Unless a seat becomes vacant before Ukip become an electoral force, and Galloway runs to win the seat, but Farage does it for the publicity, knowing he probably wont win. Maybe a scandal involving an ethnic minority community in that constituency could get him to do that?
In any case, he probably would not win, not only because of demographic factors, but also because of how a lot of the time before the rise of Ukip there vote in Labour areas was squeezed by the BNP, who were really like a working class Ukip at that point.
 
But the case of Oldham West is probably not the best one.There was a former MP who was left wing who tried to win the nomination and did badly, but there was also another left wing councillor who was local who did a bit better, taking votes away from him. More importantly,Labour party rules mean that you cannot vote on MP nominations until you have been a member for 6 months. So the new membership intake did not get a vote.
So maybe if Galloway remained a Labour MP he could be nominated in the right constituency beyond 2016, but I agree the difficulty is finding a constituency were he could win and Farage also could.

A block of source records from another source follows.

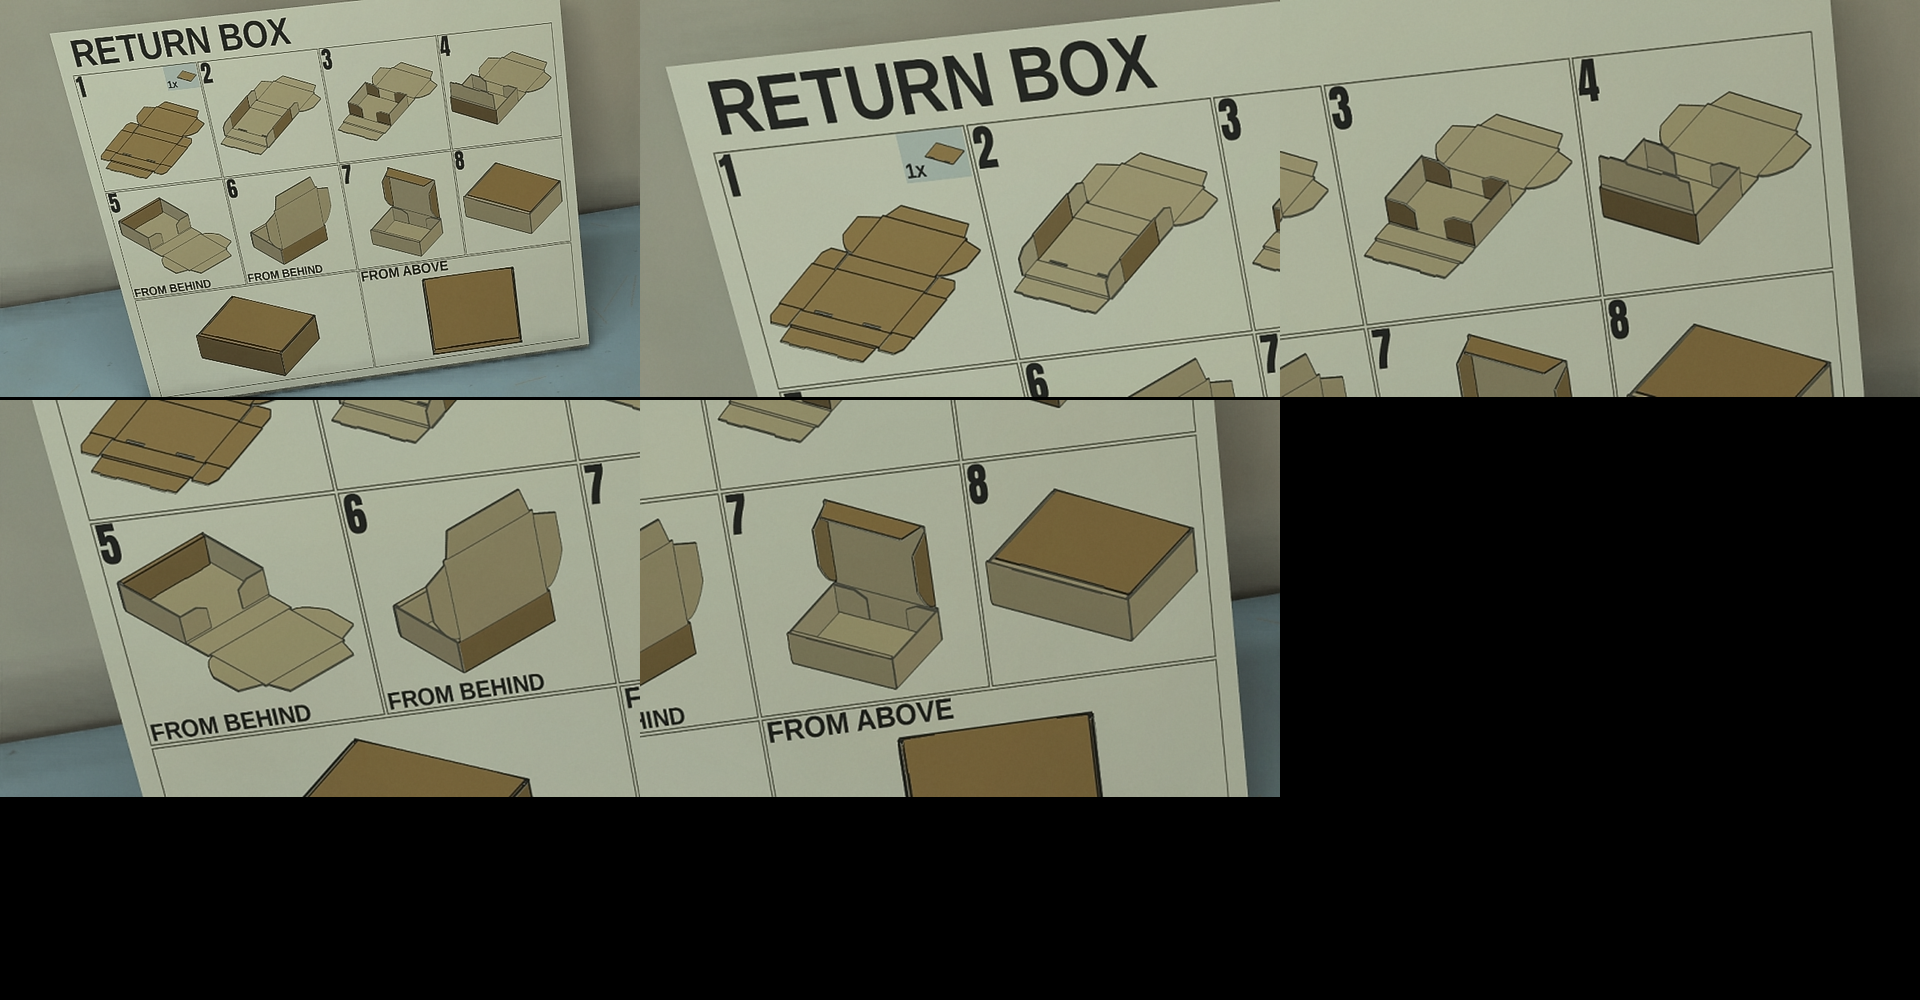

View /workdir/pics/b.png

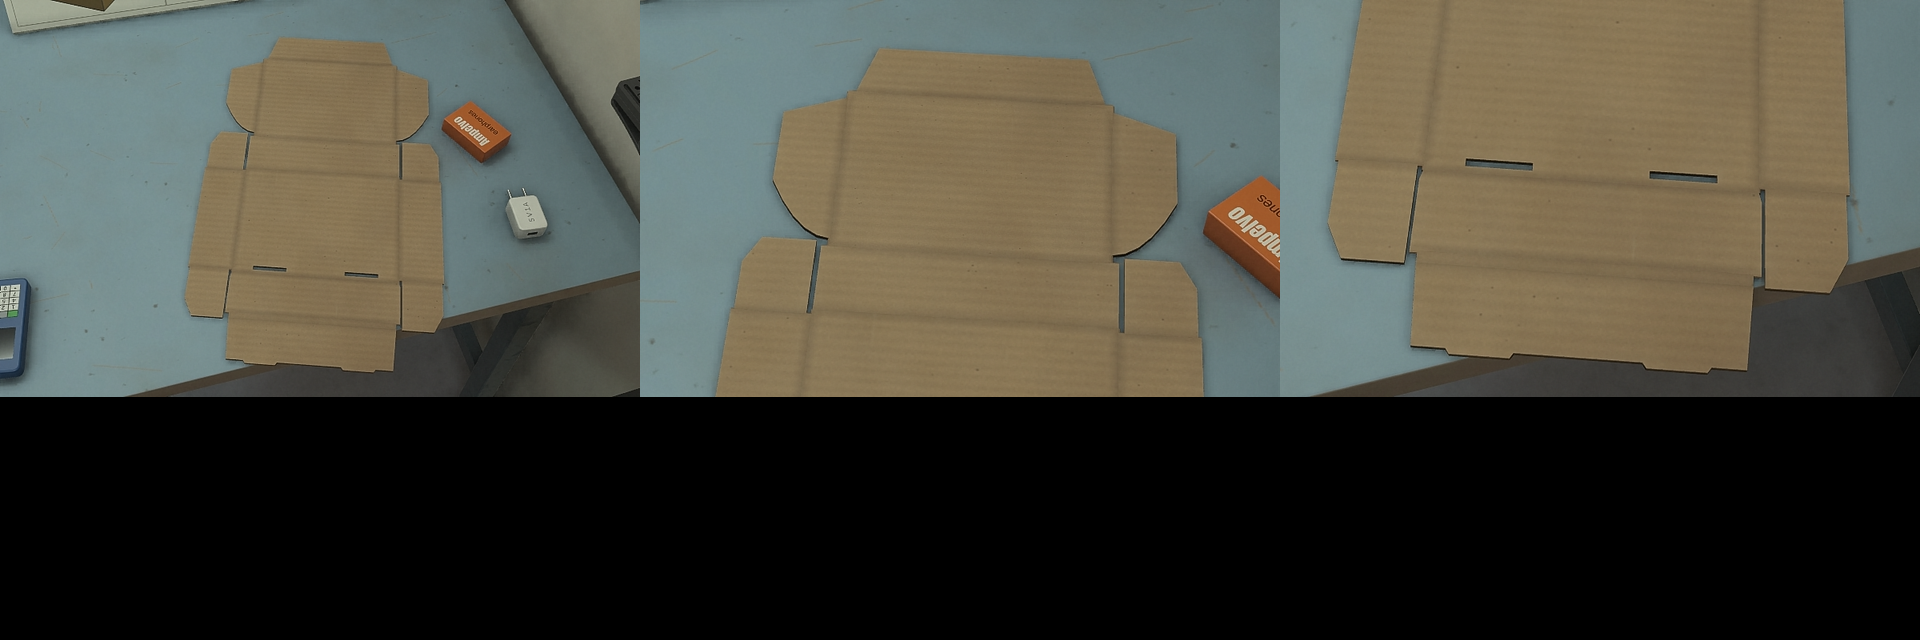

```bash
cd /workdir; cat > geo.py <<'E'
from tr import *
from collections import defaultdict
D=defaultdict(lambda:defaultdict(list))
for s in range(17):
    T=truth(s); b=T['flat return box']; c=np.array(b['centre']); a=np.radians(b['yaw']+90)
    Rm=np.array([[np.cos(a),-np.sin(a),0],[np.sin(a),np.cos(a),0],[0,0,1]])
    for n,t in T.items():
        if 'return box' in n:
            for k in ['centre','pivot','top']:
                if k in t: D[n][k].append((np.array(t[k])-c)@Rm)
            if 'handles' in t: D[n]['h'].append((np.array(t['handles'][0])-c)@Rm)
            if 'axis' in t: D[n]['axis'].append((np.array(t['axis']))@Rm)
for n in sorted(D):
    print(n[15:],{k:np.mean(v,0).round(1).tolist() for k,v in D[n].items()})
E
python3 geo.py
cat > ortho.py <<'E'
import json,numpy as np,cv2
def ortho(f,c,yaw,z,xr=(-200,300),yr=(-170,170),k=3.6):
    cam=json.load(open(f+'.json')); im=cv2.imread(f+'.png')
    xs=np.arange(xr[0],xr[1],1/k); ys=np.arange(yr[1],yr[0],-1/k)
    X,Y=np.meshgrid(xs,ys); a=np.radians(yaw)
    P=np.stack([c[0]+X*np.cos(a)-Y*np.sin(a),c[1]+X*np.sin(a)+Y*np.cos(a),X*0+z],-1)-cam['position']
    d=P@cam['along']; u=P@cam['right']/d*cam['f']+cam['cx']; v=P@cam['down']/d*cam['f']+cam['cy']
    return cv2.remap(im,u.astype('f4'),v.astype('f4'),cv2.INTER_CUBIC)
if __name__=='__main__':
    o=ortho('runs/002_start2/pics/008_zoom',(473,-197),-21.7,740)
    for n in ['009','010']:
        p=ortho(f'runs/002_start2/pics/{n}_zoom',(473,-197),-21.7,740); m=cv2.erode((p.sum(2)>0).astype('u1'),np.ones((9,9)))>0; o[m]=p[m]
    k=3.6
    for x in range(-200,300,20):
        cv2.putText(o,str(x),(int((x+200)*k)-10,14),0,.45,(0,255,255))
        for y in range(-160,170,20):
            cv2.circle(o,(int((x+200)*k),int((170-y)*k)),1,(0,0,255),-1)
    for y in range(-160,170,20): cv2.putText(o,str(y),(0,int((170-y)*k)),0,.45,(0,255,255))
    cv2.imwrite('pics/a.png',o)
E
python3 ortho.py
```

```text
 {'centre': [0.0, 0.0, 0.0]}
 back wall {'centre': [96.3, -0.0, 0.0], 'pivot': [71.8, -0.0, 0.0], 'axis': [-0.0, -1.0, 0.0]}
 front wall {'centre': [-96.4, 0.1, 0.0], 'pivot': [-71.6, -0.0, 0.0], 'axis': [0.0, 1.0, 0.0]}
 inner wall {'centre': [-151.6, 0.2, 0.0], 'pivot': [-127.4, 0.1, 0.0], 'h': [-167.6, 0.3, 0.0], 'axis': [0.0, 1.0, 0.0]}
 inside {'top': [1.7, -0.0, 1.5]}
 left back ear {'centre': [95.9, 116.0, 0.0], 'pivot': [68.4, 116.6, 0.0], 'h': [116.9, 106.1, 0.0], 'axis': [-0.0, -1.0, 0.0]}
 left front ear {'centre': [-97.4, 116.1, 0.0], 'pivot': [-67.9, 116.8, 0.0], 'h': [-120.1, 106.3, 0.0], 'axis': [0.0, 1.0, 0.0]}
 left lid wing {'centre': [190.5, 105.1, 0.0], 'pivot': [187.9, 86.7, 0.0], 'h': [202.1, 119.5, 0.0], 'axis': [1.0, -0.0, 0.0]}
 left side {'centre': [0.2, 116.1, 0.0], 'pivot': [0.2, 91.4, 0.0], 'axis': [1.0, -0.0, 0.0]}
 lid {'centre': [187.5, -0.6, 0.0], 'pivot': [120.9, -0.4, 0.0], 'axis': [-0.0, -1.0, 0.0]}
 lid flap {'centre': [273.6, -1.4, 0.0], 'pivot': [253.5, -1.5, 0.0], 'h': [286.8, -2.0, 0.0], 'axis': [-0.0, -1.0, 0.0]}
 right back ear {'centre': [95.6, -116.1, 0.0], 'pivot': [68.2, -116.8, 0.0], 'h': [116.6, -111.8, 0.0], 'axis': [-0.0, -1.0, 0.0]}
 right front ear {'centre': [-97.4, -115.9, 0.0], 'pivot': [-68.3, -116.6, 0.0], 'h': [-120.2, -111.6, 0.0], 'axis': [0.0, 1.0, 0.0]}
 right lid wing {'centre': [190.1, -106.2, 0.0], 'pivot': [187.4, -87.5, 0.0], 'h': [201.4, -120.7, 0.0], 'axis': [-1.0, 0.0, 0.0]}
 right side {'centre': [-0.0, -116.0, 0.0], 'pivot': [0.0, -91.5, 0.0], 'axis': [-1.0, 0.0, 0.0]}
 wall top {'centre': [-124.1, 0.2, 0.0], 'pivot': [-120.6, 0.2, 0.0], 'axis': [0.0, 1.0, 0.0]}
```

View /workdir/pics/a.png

Unless a seat becomes vacant before Ukip become an electoral force, and Galloway runs to win the seat, but Farage does it for the publicity, knowing he probably wont win. Maybe a scandal involving an ethnic minority community in that constituency could get him to do that?
In any case, he probably would not win, not only because of demographic factors, but also because of how a lot of the time before the rise of Ukip there vote in Labour areas was squeezed by the BNP, who were really like a working class Ukip at that point.

I'm pretty sure the local lefty got something like five votes against A LOT for Jim, so it still stands. I hadn't considered the effects 6-month rule, though. Still, Chris Williamson was the unofficial favourite of the Corbynburo all the way through.

Everything else you say is on the money, but I thought Farage had exclusively targetted Tory seats up till now?